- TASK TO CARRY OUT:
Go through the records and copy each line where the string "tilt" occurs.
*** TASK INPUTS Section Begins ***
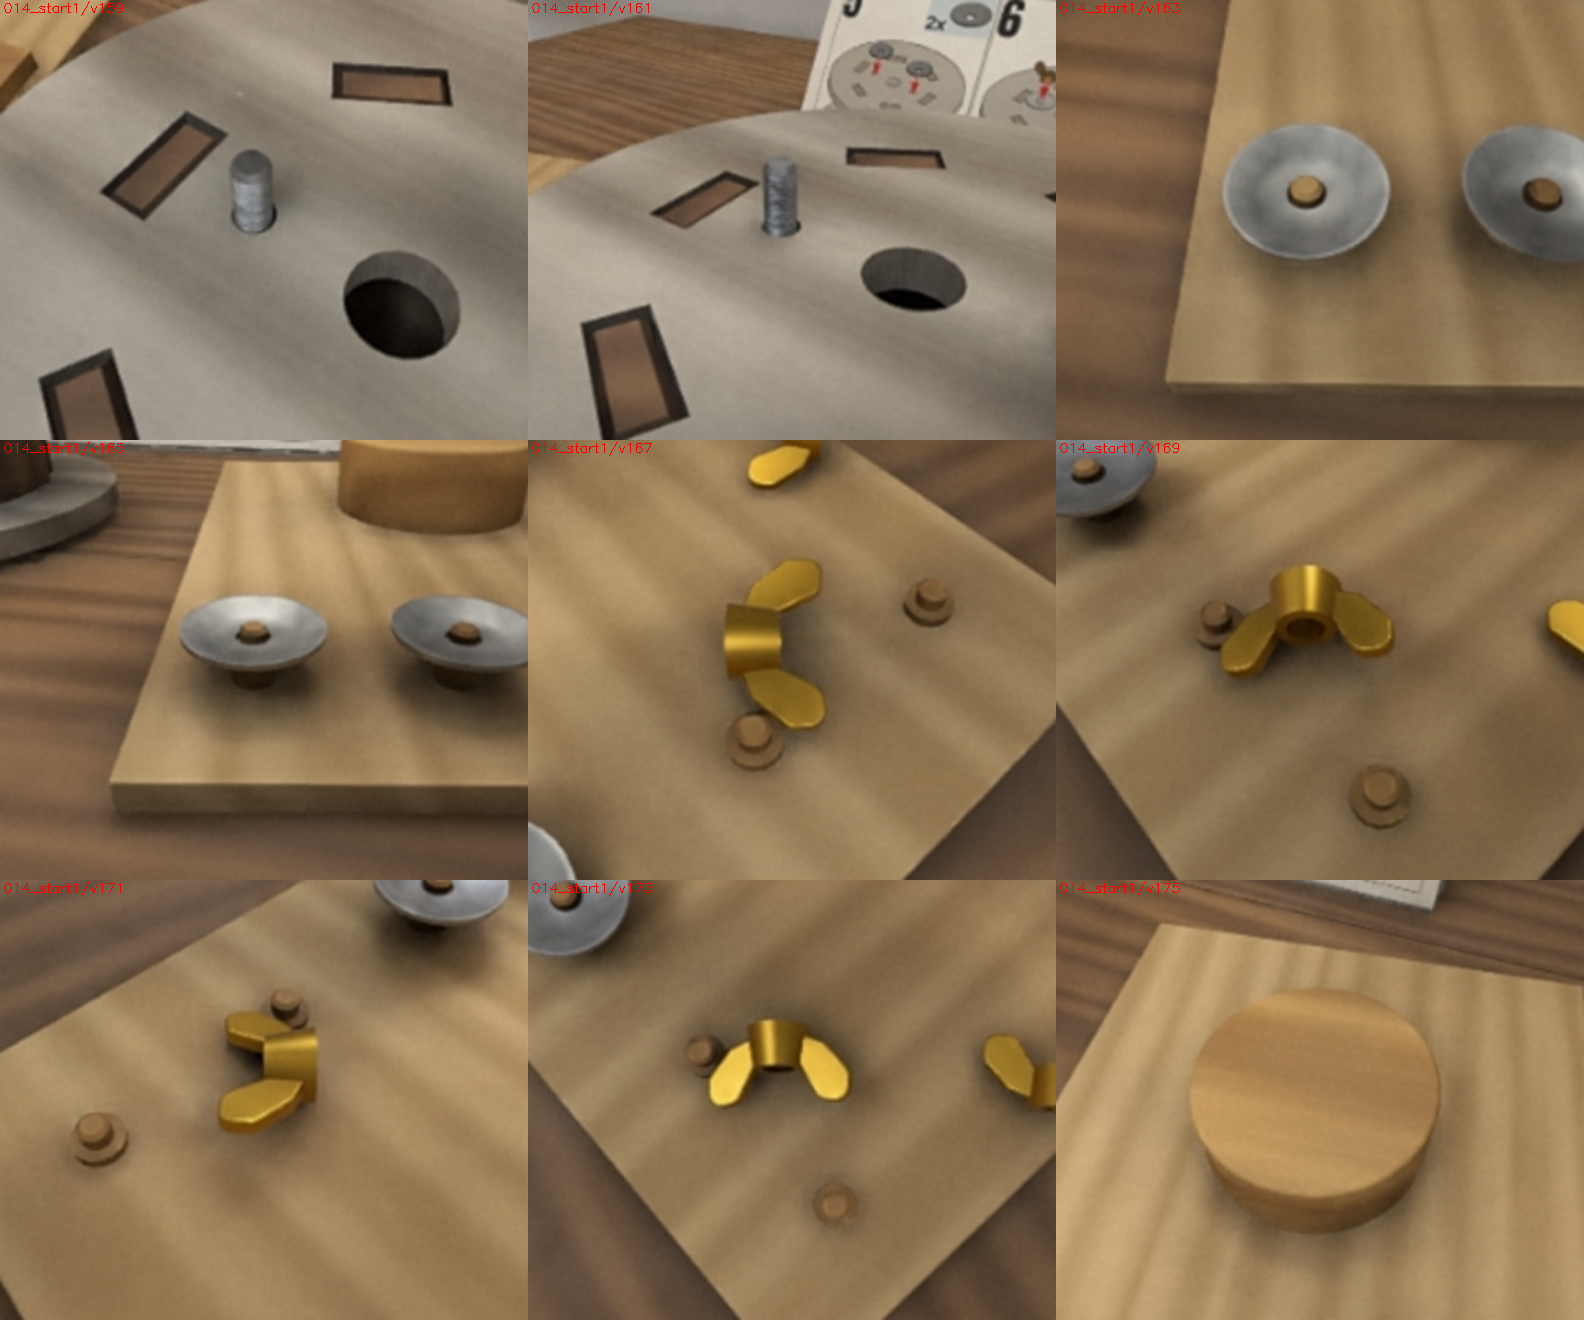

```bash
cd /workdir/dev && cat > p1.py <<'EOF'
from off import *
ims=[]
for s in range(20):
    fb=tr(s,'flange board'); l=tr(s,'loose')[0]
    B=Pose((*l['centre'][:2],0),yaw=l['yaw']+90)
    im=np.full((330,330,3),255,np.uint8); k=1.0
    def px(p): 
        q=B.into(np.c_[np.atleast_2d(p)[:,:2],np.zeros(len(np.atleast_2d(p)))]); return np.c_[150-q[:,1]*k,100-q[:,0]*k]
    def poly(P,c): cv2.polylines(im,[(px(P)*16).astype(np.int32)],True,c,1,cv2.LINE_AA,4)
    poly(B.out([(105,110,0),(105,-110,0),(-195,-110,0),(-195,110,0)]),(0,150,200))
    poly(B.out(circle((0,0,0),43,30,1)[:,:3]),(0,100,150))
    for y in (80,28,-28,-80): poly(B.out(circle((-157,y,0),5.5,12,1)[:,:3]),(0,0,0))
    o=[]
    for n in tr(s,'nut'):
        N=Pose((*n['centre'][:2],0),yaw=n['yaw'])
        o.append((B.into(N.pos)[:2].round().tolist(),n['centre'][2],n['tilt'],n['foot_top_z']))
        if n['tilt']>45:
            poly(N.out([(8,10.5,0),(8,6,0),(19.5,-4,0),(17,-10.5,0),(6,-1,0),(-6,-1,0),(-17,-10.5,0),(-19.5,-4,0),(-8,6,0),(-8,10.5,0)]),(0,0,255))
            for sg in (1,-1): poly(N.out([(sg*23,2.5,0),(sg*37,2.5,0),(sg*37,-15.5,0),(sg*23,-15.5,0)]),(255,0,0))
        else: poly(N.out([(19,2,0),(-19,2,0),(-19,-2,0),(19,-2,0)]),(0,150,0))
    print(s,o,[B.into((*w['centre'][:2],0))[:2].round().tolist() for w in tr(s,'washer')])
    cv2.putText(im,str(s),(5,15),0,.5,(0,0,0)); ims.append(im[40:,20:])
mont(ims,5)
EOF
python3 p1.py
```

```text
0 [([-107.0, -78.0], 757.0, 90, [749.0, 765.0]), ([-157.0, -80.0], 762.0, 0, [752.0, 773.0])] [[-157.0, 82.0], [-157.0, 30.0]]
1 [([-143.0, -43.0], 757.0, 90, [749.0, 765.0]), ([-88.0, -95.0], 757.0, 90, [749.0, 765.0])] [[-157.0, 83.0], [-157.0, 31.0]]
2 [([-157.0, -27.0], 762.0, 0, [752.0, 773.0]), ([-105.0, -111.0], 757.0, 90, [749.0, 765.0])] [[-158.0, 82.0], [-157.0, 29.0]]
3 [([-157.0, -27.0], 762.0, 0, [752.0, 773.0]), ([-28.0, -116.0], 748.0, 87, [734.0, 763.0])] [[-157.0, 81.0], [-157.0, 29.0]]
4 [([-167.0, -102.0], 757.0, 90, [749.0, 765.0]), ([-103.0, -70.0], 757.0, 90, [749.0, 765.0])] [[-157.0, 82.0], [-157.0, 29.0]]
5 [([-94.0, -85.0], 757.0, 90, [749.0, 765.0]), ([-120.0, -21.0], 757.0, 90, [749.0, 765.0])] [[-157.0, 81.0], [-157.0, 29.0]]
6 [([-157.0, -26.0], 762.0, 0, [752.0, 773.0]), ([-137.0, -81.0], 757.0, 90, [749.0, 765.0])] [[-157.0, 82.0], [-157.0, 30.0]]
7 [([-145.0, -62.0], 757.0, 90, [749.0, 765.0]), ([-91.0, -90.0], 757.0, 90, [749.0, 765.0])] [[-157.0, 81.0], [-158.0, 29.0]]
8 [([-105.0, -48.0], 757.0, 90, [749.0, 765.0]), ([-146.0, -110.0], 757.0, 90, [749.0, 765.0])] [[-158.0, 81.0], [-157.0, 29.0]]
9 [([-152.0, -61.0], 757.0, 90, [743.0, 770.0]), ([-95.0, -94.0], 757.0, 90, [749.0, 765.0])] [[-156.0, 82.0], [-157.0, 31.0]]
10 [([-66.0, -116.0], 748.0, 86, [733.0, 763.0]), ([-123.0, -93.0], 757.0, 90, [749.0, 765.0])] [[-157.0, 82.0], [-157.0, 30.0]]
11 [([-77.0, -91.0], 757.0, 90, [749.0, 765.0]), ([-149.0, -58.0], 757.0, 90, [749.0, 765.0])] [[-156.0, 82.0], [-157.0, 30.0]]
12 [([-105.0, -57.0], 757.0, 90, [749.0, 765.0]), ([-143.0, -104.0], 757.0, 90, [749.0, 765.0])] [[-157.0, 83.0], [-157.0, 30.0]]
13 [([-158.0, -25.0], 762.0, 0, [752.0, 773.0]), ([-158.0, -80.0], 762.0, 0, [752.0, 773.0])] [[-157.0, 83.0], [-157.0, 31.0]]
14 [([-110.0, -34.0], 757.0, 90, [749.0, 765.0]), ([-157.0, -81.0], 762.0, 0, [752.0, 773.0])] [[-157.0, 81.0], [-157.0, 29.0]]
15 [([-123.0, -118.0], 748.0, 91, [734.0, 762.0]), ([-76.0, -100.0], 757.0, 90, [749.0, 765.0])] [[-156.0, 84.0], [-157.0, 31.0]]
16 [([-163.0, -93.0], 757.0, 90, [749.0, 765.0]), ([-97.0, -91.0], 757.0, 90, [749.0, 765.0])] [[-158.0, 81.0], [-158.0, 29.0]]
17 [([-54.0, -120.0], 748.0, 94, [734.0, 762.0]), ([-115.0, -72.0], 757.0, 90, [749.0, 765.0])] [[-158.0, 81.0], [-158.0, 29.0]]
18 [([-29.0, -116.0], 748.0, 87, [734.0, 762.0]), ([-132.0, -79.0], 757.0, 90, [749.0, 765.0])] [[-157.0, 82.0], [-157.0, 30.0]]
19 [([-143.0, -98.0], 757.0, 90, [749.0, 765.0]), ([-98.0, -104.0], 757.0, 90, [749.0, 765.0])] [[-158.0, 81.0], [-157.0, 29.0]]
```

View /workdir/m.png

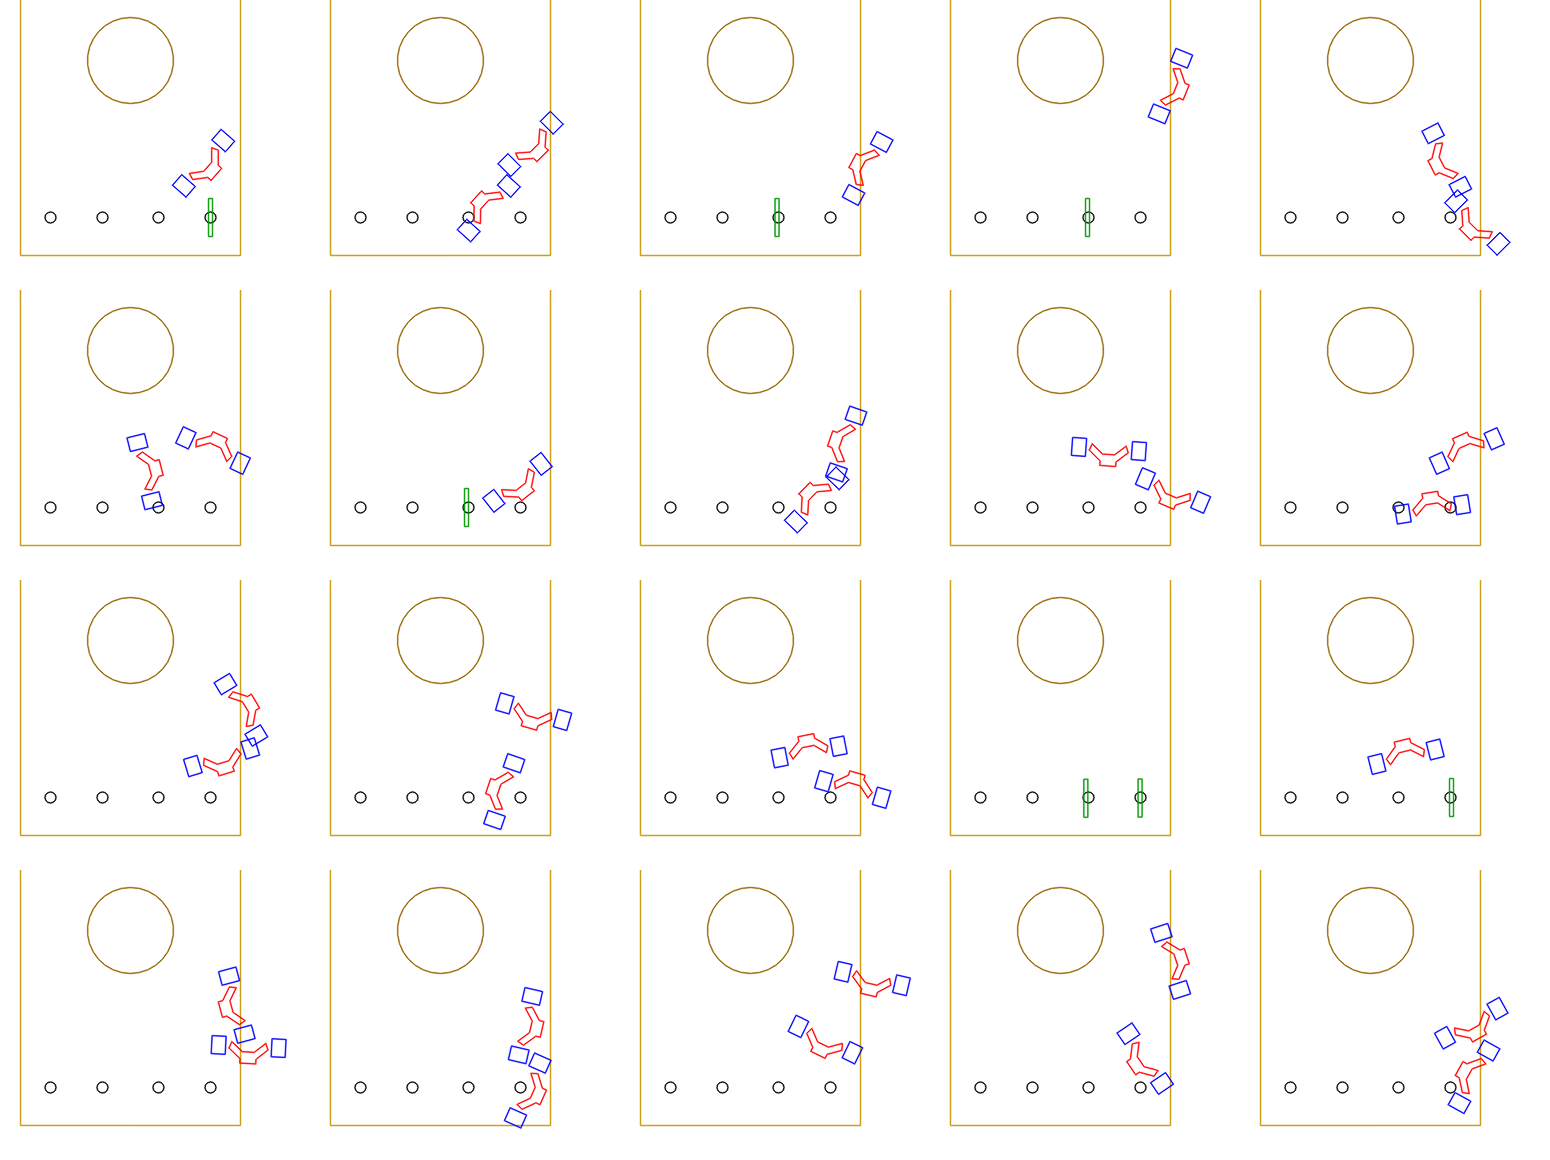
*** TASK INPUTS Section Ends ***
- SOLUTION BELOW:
        o.append((B.into(N.pos)[:2].round().tolist(),n['centre'][2],n['tilt'],n['foot_top_z']))
        if n['tilt']>45:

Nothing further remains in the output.